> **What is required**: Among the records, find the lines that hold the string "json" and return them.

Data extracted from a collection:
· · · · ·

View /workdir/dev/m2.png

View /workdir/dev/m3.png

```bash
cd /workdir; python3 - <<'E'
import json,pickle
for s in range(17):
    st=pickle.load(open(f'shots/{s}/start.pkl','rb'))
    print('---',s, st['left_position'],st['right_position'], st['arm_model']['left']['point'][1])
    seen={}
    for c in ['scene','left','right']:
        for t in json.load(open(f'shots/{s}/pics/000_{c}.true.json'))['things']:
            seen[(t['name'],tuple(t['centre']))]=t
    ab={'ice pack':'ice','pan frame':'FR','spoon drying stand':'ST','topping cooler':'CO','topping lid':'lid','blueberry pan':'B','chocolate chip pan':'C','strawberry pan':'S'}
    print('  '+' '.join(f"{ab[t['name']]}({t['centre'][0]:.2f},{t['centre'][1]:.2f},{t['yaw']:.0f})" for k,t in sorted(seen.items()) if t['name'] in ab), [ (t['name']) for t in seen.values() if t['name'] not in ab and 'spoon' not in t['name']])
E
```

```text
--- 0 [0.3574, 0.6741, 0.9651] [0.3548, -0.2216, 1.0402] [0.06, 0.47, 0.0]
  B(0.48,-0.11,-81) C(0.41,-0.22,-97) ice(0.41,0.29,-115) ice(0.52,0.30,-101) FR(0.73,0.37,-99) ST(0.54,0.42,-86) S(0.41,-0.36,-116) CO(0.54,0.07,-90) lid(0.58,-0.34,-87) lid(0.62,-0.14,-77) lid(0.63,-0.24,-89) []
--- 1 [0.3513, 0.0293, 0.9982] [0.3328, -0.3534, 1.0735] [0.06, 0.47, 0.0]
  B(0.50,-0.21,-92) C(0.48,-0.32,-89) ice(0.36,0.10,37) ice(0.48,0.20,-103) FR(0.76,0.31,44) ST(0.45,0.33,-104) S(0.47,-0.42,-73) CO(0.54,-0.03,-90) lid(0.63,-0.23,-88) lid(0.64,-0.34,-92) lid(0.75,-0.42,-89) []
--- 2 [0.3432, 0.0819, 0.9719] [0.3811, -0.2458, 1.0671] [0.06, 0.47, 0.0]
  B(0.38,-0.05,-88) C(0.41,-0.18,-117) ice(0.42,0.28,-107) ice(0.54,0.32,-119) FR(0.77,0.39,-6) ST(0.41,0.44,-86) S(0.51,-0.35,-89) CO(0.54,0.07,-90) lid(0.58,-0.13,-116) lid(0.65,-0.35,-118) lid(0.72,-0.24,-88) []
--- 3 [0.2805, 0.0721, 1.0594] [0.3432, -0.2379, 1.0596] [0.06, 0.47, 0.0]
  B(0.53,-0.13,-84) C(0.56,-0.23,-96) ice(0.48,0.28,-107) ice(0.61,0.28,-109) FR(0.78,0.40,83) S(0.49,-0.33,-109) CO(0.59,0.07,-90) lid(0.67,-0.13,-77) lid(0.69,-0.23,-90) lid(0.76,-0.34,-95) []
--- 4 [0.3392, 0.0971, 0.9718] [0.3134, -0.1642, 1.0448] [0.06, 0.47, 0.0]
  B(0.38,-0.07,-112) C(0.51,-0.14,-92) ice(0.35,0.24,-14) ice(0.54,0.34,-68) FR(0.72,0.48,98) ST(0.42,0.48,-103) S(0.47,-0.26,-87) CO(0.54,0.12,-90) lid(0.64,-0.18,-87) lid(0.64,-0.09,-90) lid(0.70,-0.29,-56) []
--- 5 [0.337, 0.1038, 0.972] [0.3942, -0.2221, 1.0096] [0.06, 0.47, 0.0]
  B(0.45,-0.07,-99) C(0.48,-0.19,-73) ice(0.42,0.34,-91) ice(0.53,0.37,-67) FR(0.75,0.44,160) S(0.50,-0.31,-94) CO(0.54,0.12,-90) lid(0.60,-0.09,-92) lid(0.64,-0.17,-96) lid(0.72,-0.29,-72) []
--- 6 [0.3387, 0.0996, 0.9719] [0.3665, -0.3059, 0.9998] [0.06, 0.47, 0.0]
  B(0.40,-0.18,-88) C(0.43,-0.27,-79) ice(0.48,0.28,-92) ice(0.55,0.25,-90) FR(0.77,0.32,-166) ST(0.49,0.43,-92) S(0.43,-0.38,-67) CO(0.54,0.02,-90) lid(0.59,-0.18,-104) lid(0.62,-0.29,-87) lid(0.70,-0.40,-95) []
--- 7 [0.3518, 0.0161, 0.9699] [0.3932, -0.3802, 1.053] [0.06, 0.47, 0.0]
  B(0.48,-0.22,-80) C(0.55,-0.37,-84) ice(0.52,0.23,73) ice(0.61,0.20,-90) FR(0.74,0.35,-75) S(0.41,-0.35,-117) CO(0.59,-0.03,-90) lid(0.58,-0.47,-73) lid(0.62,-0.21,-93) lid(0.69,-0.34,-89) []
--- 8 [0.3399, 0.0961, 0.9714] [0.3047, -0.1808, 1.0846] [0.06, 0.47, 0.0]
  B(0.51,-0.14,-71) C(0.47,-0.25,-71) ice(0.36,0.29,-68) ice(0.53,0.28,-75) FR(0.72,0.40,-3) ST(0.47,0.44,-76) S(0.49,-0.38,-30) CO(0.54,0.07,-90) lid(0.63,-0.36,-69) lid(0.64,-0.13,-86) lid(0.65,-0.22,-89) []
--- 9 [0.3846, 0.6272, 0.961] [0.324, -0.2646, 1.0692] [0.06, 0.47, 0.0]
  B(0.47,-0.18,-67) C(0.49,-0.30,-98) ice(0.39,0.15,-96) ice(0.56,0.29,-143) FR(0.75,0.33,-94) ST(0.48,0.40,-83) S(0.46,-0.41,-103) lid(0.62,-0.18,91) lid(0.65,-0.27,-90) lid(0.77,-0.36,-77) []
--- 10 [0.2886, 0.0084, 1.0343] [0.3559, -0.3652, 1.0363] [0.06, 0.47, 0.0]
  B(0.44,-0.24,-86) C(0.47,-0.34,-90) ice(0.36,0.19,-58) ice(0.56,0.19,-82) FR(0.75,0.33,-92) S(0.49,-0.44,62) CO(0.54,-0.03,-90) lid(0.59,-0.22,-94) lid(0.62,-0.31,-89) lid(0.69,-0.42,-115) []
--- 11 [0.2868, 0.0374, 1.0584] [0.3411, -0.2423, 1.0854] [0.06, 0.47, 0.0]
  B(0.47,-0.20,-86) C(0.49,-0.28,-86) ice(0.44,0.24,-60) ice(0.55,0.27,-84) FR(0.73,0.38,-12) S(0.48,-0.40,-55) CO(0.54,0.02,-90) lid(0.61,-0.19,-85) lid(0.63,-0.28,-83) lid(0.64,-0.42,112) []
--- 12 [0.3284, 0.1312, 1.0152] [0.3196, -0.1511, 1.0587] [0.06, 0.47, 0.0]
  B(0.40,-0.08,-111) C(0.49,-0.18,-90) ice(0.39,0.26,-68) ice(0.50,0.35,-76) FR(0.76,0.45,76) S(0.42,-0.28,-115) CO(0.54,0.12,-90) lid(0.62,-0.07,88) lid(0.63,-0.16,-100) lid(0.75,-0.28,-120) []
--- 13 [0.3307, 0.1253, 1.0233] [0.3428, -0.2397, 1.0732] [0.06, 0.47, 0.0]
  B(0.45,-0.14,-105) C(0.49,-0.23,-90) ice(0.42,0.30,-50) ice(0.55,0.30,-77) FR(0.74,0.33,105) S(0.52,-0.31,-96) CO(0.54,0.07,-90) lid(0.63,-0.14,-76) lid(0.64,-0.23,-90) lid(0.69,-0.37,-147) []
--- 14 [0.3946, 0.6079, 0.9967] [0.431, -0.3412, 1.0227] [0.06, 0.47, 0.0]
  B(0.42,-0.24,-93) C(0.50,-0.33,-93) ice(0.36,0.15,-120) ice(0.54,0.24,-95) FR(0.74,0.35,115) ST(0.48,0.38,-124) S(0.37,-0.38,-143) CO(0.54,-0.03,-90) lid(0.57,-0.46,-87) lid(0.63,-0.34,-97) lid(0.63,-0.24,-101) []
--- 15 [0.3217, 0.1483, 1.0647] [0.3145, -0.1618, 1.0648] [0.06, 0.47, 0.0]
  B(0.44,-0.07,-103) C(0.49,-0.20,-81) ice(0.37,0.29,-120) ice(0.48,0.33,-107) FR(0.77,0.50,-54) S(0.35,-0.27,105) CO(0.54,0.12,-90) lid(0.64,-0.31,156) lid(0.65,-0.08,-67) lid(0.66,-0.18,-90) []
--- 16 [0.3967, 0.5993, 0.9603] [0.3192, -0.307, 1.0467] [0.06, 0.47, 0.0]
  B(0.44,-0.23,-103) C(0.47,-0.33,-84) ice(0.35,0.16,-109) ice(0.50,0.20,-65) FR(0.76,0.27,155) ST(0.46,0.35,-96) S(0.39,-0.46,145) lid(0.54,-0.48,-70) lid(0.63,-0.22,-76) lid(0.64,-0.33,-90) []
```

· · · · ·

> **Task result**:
import json,pickle
        for t in json.load(open(f'shots/{s}/pics/000_{c}.true.json'))['things']:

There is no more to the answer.